You then proceed to execute a series of moves with the die by rotating it 90 degrees in the direction of motion. For example, if you were to first rotate the die in the negative x direction, a 3 would be upwards, the 2 would be facing in the negative y direction, and a 6 would be facing in the positive x direction.

The series of moves +y, +y, +x, +x, -y is shown in the figure below, along with the net of the die for clarification (sometimes the net is called a 'right-handed die').

We then proceed to read off the top face of the die after every move. In this case it would read 2, 6, 4, 1, 2, which we call a dice path. Note we do not include the top face of the die in its initial position, but it is always 1.

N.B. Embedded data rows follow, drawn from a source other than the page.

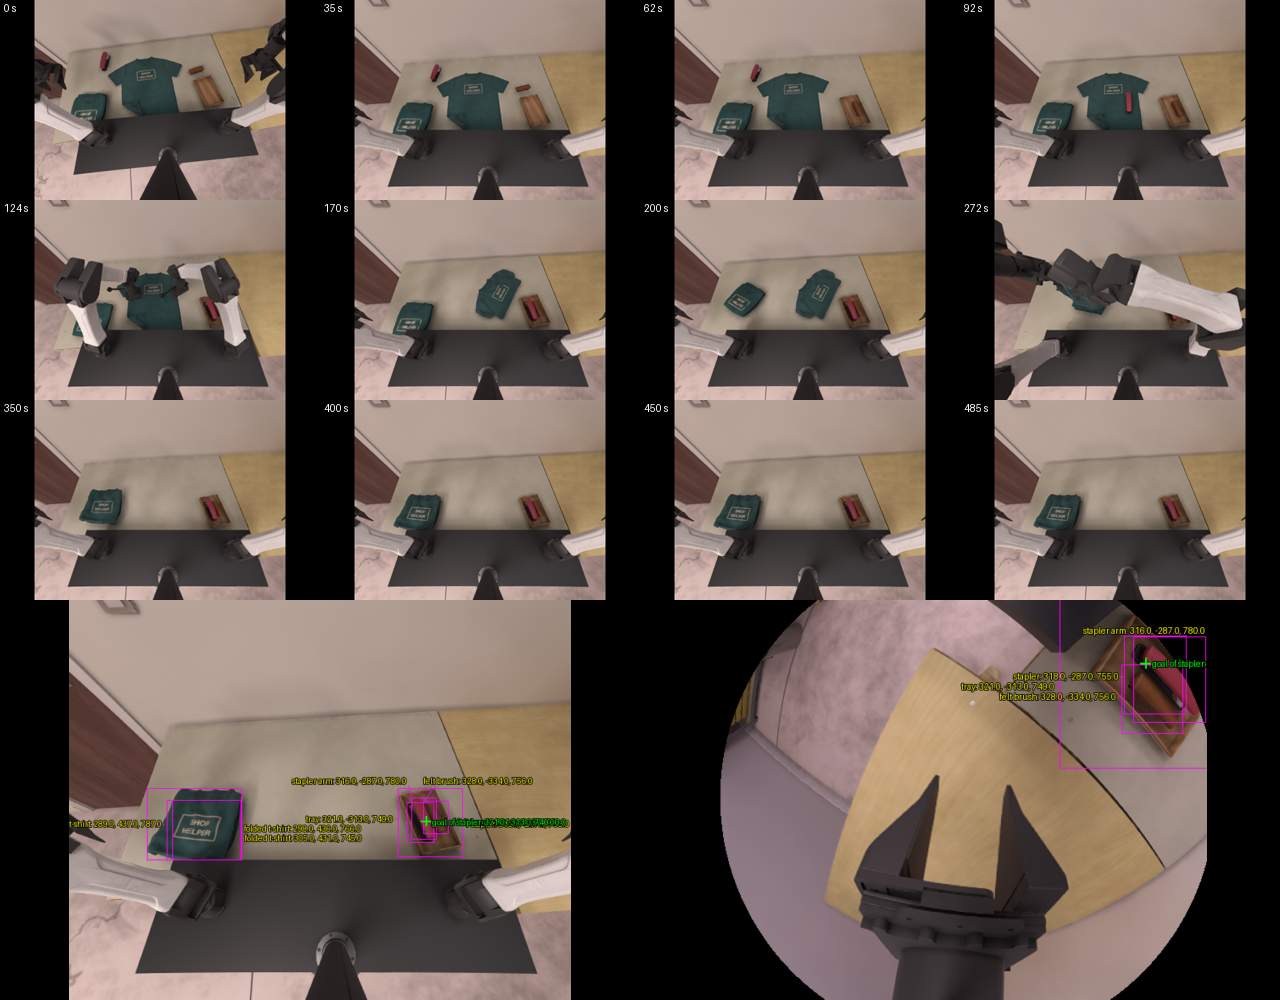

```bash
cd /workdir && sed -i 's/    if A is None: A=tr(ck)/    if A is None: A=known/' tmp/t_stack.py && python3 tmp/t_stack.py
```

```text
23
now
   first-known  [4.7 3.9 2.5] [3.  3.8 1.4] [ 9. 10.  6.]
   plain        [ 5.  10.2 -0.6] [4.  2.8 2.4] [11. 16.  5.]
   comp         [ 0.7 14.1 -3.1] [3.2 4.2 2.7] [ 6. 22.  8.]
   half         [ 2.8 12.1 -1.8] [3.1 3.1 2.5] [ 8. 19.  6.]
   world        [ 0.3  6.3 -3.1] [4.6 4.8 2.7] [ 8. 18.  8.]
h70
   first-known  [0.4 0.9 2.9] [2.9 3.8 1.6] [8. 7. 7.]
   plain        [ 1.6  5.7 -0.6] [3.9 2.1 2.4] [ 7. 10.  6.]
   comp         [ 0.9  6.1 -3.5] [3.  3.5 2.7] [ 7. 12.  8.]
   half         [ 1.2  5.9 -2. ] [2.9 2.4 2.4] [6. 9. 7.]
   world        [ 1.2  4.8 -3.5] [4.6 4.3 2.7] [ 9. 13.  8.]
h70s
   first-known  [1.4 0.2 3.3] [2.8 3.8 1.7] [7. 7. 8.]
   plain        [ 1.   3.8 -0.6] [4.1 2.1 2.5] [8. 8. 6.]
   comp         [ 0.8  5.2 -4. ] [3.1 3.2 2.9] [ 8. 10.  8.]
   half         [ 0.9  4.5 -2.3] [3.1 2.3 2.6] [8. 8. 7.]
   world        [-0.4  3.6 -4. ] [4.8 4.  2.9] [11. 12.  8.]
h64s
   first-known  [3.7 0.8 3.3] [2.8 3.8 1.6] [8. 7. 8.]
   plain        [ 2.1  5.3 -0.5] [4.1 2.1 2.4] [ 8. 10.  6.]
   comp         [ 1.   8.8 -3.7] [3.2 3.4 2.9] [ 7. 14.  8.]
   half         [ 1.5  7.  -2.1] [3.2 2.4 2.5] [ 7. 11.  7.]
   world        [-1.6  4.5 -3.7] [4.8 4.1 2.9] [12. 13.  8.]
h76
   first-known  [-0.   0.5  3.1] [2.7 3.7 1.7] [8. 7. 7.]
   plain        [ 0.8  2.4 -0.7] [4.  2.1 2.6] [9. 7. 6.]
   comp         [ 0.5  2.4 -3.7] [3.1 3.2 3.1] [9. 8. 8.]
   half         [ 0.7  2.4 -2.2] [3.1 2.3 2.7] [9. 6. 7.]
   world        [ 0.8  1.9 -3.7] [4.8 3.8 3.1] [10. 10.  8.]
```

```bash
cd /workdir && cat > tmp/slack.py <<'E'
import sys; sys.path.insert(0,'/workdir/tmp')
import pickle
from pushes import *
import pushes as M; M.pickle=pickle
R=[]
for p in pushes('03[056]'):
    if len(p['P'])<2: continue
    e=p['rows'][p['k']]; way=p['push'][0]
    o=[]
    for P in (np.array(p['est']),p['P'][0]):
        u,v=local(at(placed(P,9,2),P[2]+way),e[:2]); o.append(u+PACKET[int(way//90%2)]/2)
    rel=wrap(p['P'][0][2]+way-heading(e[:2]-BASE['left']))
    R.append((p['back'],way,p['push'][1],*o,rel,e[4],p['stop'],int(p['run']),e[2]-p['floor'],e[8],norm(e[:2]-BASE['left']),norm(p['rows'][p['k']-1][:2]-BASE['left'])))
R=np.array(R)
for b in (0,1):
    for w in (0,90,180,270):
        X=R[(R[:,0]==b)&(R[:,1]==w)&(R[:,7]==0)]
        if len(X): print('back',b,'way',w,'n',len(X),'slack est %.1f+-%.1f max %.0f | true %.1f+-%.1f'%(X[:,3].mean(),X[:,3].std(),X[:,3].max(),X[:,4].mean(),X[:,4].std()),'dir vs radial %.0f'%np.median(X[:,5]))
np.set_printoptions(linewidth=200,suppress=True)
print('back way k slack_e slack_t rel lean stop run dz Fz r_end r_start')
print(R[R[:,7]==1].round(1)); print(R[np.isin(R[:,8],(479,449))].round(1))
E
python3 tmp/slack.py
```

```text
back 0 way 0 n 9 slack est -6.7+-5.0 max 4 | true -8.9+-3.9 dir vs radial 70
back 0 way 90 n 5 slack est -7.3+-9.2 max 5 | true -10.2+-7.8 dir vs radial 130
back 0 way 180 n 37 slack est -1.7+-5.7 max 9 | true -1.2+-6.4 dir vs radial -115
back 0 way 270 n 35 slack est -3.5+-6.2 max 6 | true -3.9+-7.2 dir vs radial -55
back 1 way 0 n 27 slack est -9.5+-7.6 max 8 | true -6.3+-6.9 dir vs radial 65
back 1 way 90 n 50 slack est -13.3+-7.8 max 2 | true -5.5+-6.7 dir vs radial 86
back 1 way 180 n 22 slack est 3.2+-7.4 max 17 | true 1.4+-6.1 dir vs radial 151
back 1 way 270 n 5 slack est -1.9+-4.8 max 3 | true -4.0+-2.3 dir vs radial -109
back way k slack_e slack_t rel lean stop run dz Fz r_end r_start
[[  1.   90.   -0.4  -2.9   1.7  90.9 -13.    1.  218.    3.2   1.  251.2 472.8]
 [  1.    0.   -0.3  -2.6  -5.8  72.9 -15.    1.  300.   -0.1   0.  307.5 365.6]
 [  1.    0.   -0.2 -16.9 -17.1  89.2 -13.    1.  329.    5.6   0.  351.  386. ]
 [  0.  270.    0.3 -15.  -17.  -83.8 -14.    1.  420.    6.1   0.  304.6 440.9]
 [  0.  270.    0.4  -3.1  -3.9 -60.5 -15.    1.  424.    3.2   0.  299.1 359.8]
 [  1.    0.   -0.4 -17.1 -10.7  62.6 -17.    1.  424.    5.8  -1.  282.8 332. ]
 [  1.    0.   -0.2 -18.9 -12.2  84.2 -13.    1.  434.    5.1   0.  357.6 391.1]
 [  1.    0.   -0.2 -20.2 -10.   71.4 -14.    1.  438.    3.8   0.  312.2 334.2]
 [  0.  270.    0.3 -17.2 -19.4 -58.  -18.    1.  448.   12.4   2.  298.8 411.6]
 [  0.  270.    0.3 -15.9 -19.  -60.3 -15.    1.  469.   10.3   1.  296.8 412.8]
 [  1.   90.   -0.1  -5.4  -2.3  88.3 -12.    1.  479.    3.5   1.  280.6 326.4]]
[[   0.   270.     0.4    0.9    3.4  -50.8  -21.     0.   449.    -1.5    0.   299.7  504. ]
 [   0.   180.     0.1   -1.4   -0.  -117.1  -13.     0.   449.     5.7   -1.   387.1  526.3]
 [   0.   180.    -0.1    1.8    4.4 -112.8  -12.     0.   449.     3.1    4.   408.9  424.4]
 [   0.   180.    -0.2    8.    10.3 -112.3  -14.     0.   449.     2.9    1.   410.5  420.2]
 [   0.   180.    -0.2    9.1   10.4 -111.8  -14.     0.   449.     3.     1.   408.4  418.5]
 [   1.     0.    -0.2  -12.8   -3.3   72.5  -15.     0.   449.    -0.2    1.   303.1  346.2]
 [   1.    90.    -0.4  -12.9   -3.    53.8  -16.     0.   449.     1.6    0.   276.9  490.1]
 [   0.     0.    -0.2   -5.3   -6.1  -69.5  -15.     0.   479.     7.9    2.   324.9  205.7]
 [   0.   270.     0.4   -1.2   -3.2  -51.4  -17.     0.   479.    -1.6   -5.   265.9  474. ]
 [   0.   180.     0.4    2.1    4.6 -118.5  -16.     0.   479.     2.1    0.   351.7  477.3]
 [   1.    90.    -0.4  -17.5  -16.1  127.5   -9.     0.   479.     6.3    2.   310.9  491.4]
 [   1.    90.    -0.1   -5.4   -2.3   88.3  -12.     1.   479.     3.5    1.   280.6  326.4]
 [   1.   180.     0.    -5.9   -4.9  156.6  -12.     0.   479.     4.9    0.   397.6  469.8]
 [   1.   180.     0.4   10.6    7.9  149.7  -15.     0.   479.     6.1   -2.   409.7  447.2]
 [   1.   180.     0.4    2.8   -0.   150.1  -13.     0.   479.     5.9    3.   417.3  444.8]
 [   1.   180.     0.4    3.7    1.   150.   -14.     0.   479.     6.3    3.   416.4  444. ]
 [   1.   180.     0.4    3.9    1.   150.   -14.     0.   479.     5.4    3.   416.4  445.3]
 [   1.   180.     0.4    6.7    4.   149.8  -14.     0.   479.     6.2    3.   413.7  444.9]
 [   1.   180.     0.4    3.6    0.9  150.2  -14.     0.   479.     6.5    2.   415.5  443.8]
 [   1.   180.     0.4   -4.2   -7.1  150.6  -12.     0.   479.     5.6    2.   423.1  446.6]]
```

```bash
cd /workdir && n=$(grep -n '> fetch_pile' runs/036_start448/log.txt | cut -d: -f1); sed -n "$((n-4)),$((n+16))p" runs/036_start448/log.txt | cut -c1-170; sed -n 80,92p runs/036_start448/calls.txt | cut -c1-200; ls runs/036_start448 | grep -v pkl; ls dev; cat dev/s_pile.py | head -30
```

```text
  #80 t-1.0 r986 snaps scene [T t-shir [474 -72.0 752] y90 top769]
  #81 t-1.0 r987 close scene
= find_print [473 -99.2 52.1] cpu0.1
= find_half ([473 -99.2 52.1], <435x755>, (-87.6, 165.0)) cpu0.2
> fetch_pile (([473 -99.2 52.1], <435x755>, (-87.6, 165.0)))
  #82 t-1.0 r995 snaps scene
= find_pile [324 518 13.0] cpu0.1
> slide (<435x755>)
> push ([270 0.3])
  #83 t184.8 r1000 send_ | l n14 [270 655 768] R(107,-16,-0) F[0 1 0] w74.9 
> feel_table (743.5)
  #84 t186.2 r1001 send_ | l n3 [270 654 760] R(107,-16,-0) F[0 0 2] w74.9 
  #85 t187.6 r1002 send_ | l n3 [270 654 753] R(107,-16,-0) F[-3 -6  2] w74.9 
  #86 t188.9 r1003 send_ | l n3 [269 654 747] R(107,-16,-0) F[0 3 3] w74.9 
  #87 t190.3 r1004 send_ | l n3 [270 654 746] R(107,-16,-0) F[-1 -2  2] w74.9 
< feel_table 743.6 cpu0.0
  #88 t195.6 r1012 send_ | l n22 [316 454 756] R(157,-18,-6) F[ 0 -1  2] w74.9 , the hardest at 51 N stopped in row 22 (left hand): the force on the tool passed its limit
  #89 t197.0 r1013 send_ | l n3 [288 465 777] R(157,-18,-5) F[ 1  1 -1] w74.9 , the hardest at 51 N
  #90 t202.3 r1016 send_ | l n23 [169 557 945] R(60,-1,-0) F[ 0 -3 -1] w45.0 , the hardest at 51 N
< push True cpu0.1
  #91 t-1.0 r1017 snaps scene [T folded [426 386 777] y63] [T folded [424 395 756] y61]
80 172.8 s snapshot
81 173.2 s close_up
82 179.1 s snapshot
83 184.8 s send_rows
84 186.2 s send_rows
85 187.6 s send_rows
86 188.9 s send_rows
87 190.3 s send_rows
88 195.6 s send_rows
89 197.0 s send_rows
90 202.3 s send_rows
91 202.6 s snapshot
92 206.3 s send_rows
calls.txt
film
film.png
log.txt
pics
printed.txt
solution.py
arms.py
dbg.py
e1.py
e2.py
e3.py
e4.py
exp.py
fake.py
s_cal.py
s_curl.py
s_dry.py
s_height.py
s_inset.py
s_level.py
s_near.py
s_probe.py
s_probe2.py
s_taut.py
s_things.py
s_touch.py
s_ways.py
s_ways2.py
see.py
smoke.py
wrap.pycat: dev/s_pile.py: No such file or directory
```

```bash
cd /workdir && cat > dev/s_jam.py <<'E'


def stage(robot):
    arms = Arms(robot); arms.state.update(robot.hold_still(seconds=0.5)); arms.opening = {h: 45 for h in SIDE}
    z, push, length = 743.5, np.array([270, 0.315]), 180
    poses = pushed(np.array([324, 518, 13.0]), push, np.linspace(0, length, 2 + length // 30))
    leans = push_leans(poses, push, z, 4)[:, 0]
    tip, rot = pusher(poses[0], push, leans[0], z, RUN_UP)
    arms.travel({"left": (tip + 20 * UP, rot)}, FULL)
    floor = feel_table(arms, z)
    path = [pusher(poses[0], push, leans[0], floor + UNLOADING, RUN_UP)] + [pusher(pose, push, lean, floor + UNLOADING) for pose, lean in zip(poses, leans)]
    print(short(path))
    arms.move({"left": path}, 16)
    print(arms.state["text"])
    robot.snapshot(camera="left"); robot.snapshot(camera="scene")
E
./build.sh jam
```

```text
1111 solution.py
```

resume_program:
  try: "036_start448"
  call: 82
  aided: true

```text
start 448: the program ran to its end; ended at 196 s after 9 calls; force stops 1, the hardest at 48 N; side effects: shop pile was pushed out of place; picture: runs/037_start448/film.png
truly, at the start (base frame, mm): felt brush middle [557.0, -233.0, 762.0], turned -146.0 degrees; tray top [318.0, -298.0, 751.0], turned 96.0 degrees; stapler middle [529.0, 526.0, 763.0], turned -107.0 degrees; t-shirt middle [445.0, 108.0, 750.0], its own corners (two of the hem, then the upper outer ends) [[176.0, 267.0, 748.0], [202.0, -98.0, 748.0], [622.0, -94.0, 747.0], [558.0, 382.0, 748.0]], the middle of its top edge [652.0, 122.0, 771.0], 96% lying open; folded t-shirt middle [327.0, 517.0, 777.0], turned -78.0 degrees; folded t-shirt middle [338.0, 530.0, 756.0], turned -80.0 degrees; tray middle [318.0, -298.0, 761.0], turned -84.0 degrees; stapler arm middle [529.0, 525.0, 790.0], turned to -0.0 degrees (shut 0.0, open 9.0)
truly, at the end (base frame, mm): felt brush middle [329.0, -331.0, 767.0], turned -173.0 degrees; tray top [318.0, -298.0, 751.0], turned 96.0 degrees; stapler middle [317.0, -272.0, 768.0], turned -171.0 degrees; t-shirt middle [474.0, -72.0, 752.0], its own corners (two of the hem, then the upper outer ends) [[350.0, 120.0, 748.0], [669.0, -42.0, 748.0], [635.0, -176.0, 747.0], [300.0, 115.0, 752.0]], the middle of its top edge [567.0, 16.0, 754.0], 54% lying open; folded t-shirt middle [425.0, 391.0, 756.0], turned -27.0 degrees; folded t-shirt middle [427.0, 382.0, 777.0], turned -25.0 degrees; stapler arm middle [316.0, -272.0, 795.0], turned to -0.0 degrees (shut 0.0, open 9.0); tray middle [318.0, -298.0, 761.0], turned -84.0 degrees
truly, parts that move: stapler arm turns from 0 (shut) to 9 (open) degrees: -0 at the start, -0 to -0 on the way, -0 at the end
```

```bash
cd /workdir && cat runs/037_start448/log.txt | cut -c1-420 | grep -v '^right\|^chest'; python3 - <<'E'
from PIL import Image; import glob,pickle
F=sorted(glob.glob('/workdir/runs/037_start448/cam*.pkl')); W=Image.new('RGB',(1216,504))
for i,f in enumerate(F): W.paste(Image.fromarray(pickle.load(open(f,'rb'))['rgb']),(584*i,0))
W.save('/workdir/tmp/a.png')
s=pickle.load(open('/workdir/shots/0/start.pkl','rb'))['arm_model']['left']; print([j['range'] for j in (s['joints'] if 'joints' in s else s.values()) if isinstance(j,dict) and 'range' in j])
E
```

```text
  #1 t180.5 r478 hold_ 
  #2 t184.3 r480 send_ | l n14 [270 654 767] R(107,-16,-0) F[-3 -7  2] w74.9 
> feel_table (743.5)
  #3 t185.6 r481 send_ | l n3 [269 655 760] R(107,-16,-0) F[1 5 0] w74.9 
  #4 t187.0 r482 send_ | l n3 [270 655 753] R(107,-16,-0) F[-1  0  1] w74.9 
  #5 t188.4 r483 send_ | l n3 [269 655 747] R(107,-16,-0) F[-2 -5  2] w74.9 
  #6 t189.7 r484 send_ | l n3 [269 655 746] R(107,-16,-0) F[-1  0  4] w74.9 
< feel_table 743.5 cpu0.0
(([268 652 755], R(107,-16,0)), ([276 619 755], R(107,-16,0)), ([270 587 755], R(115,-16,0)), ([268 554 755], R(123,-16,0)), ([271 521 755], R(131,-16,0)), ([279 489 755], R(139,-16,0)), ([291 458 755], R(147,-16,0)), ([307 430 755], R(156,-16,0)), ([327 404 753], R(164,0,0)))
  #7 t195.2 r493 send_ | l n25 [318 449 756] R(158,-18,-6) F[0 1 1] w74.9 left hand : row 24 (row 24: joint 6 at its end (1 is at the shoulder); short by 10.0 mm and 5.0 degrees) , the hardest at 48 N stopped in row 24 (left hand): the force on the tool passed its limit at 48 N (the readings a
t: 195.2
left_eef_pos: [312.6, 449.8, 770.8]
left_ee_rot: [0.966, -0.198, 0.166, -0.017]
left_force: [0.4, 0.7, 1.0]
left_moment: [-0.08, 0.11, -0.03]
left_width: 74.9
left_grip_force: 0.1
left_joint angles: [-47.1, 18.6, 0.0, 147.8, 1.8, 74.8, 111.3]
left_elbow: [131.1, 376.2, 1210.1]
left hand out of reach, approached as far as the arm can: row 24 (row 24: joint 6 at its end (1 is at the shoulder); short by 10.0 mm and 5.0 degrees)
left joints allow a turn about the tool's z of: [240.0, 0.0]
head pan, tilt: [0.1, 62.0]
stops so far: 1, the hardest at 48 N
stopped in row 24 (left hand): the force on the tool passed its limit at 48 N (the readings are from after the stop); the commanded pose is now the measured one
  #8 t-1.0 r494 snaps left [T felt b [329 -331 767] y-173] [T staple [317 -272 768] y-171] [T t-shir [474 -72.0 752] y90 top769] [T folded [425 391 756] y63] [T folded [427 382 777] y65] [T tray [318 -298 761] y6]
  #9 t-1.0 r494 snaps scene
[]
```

If the path of the die is such that it returns to the square it started on at the end of its movement, we call this a dice path that returns to the origin.

Challenge

Given a nonempty dice path as input (in a list or any other reasonable format), print a truthy value if the dice path returns to the origin, and a falsy value otherwise. Note that:

  • The truthy values and falsy values you output do not have to be consistent, but you can't swap them (eg. output a falsy value for a path that returns to the origin and a truthy value otherwise)
  • The input will be well formed and represent a valid dice path.
  • There is no limit to how far the die can stray from the origin.

Test Cases

Path                            -> Output
2,1                             -> true
3,1                             -> true
5,4,1,5                         -> true
2,4,1,2                         -> true
4,2,4,1                         -> true
2,4,6,2,4,6,5,4                 -> true
2,4,5,1,4,5,3,6,5,1             -> true
5,6,2,3,5,4,6,3,1,5,6,2         -> true
2,4,1,3,5,1,3,5,6,3,5,6,4,5,6,2 -> true
2                               -> false
4,5                             -> false
5,1,2                           -> false
5,6,2,1                         -> false
5,4,6,5,4,6                     -> false
5,6,4,1,5,4,2,6,5,4             -> false
5,1,2,1,5,6,5,1,2,6,4           -> false
4,6,3,1,5,6,2,1,3,6,4,1         -> false

Scoring

Shortest code in bytes wins.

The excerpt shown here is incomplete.